The White House is not ruling out the possibility of
rewriting Trump’s Jan. 27 order in light of the actions by a
federal judge in Seattle and an appeals court in San Francisco
putting the directive on hold, an administration official said.

“The administration is looking through all the options on
how to move forward. But we’d like to win the case in court,”
the official said.

“SEE YOU IN COURT,” Trump said in a Twitter post on Thursday
after Thursday’s ruling by a three-judge panel of the 9th U.S.
Circuit Court of Appeals in San Francisco, which upheld a lower
court’s suspension of his ban.

The administration has been defending the executive order in
the case that produced Thursday’s ruling and in more than a
dozen additional lawsuits now moving through the U.S. court
system. The administration could appeal the 9th Circuit ruling
to the U.S. Supreme Court as early as Friday.

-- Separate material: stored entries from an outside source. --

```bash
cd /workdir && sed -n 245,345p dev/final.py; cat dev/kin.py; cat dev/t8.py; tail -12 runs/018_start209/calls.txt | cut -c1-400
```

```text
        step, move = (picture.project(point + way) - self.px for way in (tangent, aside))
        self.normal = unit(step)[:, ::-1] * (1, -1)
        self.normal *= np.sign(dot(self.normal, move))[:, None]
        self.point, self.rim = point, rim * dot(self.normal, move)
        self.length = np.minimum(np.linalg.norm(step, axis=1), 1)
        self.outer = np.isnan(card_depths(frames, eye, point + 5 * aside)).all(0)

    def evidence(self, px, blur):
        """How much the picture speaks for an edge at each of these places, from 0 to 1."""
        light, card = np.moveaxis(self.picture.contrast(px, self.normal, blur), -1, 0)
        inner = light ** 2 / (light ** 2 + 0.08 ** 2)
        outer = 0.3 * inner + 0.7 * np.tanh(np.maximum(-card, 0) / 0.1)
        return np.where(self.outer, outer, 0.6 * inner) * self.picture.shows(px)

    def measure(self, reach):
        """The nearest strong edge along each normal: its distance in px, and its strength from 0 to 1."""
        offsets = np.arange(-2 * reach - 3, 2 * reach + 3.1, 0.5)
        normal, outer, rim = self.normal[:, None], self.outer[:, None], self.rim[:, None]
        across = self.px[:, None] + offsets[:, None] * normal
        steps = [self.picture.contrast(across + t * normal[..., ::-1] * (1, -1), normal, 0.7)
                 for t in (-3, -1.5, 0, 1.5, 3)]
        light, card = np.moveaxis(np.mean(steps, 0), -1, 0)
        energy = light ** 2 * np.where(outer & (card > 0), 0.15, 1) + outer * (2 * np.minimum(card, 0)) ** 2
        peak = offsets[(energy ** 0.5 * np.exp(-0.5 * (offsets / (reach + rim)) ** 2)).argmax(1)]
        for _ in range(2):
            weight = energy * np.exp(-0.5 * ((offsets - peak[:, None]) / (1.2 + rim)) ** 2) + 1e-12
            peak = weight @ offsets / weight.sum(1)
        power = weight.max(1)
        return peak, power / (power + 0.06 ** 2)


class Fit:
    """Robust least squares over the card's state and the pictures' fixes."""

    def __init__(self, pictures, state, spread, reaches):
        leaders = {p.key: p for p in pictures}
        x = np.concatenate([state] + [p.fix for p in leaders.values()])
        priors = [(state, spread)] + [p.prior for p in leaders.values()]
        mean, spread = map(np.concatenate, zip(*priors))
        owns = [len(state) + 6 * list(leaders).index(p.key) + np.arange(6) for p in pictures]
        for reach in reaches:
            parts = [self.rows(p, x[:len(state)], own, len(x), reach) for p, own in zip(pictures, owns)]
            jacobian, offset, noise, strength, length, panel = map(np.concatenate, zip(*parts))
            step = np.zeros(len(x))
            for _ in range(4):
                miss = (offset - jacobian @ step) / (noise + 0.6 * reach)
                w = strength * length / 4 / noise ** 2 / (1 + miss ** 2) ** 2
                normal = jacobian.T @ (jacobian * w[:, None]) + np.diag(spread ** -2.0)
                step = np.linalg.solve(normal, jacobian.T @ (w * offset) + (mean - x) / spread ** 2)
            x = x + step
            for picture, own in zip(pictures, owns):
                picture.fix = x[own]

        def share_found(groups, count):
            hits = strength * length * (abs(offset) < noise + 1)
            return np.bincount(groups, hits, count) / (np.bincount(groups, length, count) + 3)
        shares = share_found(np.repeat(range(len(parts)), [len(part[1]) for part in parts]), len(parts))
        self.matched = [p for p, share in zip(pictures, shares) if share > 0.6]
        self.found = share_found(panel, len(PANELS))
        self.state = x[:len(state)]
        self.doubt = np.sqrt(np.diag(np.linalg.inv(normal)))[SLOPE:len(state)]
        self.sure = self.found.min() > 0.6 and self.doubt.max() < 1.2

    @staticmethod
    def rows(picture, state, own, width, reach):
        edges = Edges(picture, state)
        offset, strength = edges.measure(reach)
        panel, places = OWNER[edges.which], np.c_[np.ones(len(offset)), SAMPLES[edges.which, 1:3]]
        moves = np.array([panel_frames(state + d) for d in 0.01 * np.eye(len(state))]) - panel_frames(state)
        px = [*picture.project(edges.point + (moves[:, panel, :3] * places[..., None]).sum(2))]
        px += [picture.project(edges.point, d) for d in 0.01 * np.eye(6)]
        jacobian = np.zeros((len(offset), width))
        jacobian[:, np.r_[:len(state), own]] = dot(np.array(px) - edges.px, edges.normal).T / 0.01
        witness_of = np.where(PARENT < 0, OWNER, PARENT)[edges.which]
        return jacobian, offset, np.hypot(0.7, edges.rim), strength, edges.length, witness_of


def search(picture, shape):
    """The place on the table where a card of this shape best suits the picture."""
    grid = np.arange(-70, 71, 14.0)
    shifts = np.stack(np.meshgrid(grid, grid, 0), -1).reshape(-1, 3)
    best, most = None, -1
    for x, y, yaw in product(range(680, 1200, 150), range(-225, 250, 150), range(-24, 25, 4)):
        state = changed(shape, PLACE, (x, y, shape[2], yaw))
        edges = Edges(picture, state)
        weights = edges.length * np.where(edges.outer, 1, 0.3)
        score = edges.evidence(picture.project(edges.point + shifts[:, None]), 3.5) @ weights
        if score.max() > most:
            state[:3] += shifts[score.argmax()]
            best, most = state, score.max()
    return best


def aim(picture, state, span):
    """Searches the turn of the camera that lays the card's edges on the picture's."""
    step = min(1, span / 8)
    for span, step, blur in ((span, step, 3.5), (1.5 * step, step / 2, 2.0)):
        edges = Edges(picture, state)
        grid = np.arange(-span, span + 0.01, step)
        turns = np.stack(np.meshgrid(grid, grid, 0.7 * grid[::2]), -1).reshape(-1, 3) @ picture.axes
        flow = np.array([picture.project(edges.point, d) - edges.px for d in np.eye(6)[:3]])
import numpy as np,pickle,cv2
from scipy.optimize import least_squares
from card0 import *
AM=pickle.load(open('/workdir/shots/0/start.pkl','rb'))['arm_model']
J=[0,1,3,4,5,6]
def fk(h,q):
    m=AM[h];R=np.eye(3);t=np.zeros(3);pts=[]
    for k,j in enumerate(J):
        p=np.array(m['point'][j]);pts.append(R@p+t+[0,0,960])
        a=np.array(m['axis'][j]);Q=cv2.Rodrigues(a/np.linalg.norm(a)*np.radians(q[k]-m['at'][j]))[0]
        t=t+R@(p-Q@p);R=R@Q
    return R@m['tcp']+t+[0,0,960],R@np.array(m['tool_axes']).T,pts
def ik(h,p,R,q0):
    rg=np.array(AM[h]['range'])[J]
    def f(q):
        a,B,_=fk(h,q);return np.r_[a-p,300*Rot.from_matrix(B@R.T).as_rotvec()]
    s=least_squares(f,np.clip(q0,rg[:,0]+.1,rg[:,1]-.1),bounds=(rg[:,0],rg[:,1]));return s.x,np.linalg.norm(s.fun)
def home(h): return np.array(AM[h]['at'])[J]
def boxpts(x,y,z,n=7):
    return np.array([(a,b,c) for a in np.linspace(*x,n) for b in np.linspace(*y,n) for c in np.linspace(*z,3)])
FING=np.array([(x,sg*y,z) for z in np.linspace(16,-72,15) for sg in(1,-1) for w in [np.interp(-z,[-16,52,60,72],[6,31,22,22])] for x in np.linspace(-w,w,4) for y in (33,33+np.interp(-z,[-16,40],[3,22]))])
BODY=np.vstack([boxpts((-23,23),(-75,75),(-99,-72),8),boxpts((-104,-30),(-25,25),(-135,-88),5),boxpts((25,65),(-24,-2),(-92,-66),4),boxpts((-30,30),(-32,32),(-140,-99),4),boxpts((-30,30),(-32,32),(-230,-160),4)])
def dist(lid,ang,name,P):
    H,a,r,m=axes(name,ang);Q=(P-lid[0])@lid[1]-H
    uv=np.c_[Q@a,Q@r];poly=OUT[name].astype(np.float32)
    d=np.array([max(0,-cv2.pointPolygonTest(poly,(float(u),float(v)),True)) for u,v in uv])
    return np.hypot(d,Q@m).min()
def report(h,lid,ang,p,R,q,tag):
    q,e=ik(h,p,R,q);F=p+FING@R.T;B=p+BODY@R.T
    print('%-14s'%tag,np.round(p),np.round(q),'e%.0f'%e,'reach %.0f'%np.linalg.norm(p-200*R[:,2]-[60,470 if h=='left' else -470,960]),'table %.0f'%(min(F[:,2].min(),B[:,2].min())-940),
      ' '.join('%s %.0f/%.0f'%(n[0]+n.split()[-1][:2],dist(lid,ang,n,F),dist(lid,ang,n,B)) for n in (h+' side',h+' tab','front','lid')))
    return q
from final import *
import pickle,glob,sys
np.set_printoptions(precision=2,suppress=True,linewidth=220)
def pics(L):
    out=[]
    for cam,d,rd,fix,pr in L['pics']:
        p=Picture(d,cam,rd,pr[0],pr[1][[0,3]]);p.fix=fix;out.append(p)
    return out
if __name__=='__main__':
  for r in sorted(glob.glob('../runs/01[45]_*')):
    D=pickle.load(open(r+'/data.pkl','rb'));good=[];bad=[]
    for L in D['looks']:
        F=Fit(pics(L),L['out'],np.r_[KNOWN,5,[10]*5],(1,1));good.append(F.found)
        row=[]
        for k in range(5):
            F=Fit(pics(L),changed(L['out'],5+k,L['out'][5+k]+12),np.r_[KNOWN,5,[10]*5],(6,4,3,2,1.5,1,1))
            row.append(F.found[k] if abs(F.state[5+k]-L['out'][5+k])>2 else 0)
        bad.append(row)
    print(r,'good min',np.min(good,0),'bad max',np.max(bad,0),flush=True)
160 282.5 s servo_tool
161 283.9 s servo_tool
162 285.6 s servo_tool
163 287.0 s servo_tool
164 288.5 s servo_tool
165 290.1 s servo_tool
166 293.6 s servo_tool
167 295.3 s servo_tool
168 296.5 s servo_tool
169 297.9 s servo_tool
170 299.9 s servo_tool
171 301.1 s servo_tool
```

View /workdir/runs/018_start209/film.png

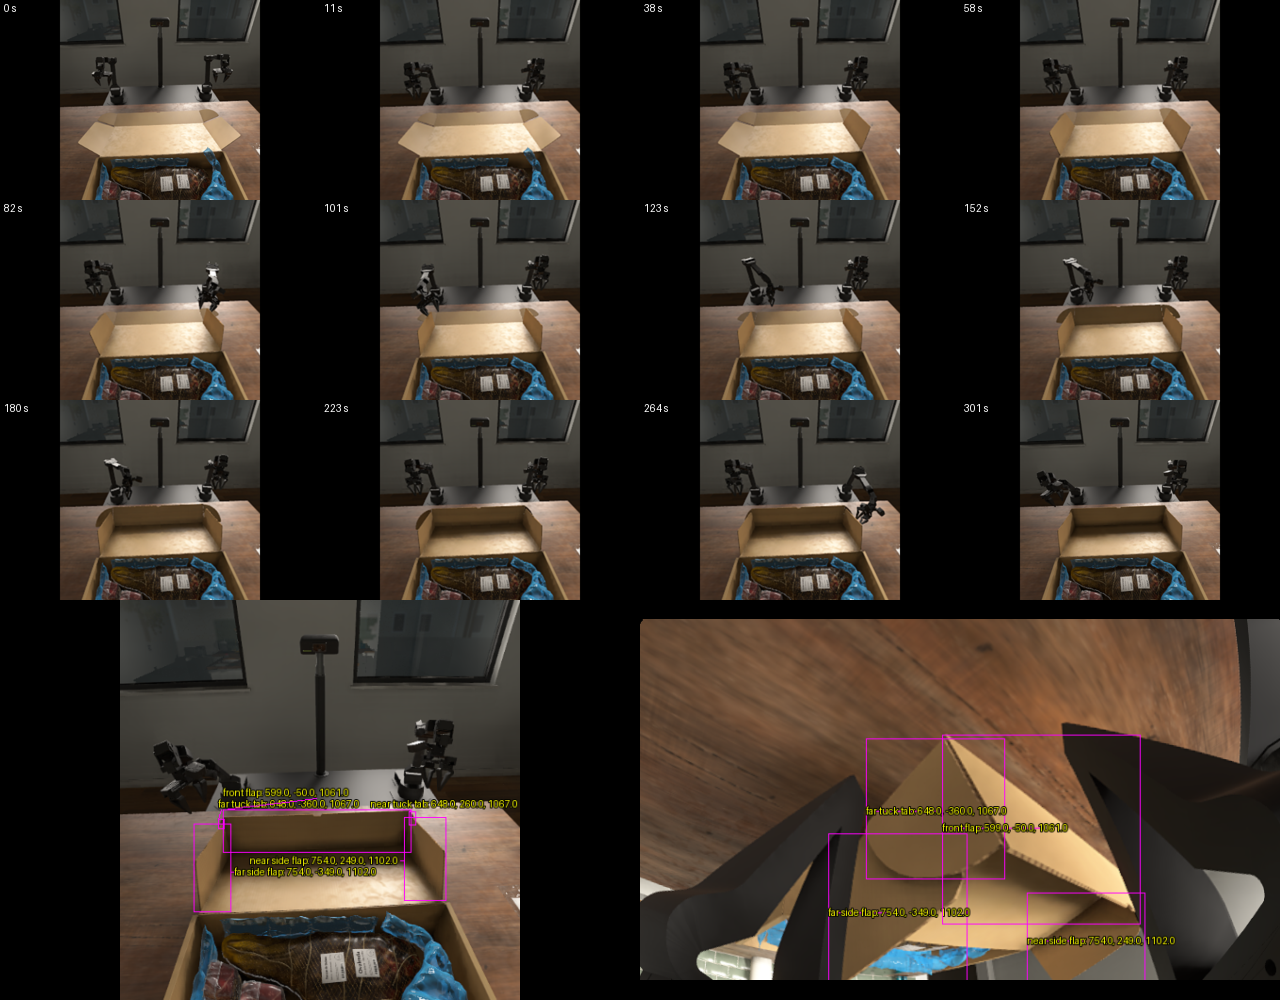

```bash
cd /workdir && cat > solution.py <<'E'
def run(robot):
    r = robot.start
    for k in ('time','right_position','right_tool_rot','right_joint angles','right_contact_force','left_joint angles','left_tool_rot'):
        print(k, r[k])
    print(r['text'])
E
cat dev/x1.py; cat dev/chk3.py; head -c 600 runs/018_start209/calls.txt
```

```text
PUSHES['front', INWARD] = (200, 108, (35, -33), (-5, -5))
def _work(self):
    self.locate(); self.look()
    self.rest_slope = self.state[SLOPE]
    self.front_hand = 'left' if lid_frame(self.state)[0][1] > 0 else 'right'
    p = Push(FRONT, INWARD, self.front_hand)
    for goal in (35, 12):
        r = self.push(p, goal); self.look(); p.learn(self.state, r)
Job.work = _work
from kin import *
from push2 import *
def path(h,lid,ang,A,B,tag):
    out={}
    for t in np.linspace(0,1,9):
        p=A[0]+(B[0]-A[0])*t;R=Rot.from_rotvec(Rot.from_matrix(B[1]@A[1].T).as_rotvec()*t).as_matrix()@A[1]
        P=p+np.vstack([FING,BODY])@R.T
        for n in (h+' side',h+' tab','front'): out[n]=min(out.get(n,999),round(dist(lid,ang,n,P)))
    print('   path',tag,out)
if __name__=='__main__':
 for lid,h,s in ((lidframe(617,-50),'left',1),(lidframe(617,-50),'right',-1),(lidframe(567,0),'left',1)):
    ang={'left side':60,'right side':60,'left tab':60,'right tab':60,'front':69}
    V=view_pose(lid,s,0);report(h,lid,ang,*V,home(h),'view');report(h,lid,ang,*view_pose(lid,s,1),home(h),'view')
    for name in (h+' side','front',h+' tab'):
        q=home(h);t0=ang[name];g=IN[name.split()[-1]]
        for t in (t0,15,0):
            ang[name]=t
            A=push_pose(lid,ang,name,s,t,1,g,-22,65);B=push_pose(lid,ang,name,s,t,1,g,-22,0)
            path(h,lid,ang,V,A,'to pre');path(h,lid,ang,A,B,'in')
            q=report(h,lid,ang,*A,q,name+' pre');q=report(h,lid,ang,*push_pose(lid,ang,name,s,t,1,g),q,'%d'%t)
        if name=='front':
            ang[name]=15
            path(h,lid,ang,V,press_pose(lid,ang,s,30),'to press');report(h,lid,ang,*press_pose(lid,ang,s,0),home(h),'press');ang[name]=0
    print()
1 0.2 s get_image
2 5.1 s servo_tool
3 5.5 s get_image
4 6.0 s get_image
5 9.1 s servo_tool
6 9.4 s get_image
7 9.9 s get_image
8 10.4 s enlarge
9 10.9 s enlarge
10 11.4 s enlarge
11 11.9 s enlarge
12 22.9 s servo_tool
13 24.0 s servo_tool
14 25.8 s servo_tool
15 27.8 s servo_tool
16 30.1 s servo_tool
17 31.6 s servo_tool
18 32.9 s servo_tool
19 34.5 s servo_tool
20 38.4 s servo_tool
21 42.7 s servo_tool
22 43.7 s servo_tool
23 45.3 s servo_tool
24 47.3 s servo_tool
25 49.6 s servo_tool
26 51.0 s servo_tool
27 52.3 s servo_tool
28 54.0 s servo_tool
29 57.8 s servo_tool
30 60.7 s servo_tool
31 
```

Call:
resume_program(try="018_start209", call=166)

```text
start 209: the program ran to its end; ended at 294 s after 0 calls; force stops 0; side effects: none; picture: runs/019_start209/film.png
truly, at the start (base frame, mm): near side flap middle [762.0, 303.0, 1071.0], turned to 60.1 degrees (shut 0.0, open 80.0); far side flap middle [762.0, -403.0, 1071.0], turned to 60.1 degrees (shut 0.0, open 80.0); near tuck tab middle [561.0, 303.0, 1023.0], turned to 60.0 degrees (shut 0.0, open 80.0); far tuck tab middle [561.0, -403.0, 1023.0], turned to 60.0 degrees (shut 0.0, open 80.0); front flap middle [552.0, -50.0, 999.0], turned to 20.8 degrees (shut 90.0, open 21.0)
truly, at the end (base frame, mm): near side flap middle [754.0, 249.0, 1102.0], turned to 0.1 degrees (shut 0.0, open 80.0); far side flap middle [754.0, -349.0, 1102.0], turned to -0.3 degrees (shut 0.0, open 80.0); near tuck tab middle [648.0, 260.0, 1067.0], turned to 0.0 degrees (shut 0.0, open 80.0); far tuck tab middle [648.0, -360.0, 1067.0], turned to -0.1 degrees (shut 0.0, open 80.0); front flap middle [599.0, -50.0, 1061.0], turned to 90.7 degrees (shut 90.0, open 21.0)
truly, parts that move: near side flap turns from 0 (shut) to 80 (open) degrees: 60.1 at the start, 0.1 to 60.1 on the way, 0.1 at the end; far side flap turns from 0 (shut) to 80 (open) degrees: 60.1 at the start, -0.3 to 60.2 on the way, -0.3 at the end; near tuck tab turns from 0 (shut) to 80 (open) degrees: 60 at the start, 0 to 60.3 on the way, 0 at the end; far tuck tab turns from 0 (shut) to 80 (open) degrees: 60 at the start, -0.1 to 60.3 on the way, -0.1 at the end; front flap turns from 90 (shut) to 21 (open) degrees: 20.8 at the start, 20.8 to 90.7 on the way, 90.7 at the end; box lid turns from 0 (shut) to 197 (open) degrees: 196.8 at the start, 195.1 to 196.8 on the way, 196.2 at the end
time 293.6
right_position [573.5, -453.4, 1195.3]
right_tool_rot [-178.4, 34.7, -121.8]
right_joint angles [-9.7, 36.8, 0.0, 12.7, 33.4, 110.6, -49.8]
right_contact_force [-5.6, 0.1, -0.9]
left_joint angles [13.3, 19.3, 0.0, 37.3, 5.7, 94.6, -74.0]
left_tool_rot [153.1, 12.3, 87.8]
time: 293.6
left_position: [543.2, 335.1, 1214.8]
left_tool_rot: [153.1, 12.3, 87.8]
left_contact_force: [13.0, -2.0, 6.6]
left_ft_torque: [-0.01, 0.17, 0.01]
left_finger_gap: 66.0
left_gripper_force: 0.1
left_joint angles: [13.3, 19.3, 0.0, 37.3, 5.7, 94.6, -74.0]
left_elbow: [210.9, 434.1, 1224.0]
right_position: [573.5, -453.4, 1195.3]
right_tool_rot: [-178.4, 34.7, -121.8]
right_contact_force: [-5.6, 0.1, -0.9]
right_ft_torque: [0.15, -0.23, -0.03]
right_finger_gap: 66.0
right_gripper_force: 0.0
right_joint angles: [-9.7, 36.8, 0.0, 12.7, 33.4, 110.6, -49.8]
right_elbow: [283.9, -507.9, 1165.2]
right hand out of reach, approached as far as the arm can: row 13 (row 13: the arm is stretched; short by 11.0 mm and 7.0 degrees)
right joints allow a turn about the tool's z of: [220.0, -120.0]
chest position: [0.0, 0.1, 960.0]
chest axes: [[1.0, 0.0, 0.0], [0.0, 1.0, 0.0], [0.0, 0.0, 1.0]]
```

The Republican president, who has repeatedly expressed
frustration with the week-old court-mandated suspension, tweeted on Friday that the decision was “disgraceful.”

Trump’s order, which he has called a national security
measure to head off attacks by Islamist militants, barred people
from Iran, Iraq, Libya, Somalia, Sudan, Syria and Yemen from
entering for 90 days and all refugees for 120 days, except
refugees from Syria, who are banned indefinitely.

Thursday’s court decision related only to whether to
maintain the decision by U.S. District Judge James Robart in
Seattle to suspend the order, and did not resolve the lawsuit
against the ban brought by the states of Washington and
Minnesota. Those states have argued the ban violated
constitutional protections against religious discrimination.

The government has 14 days to ask the 9th Circuit to have a
larger panel of judges review the decision “en banc,” or to
appeal directly to the U.S. Supreme Court, which will likely
determine the case’s final outcome.

In condemning the decision, Trump on Friday cited a security
blog, Lawfare, as noting the panel had not cited the statute
underpinning his order, a president’s power to bar or restrict
foreigners from entering the country if they would harm U.S.
interests. [bit.ly/2ka0Wjs
]

The Lawfare article added that the appeals court was right
to leave the suspension of the ban in place, as “there is no
cause to plunge the country into turmoil again while the courts
address the merits of these matters over the next few weeks.”

The travel ban, the most contentious action Trump has taken
since he was sworn in on Jan. 20, sparked protests and chaos at
U.S. and overseas airports on the weekend after it was issued,
as well as legal challenges. The number of pending cases
increases the likelihood that the Supreme Court will ultimately
have to decide the fate of the policy.

The nine-member Supreme Court is currently ideologically
split, with four liberal justices and four conservatives,
pending Senate confirmation of Trump’s conservative nominee,
Neil Gorsuch, to the bench.

On Friday, a federal court in Virginia will hold a hearing
on a request for a preliminary injunction on aspects of the ban
in a case brought by the state of Virginia on behalf of legal
permanent residents detained at Dulles International Airport
outside Washington or denied entry after the ban went into
effect.

MULTIPLE CASES

Some of the cases were filed on behalf of travelers from the
countries affected by the ban, who were detained at U.S.
airports upon arriving in the country.

Others have been filed by states, civil liberties groups and
refugee resettlement agencies with companies and non-profit
organizations joining in with supporting briefs.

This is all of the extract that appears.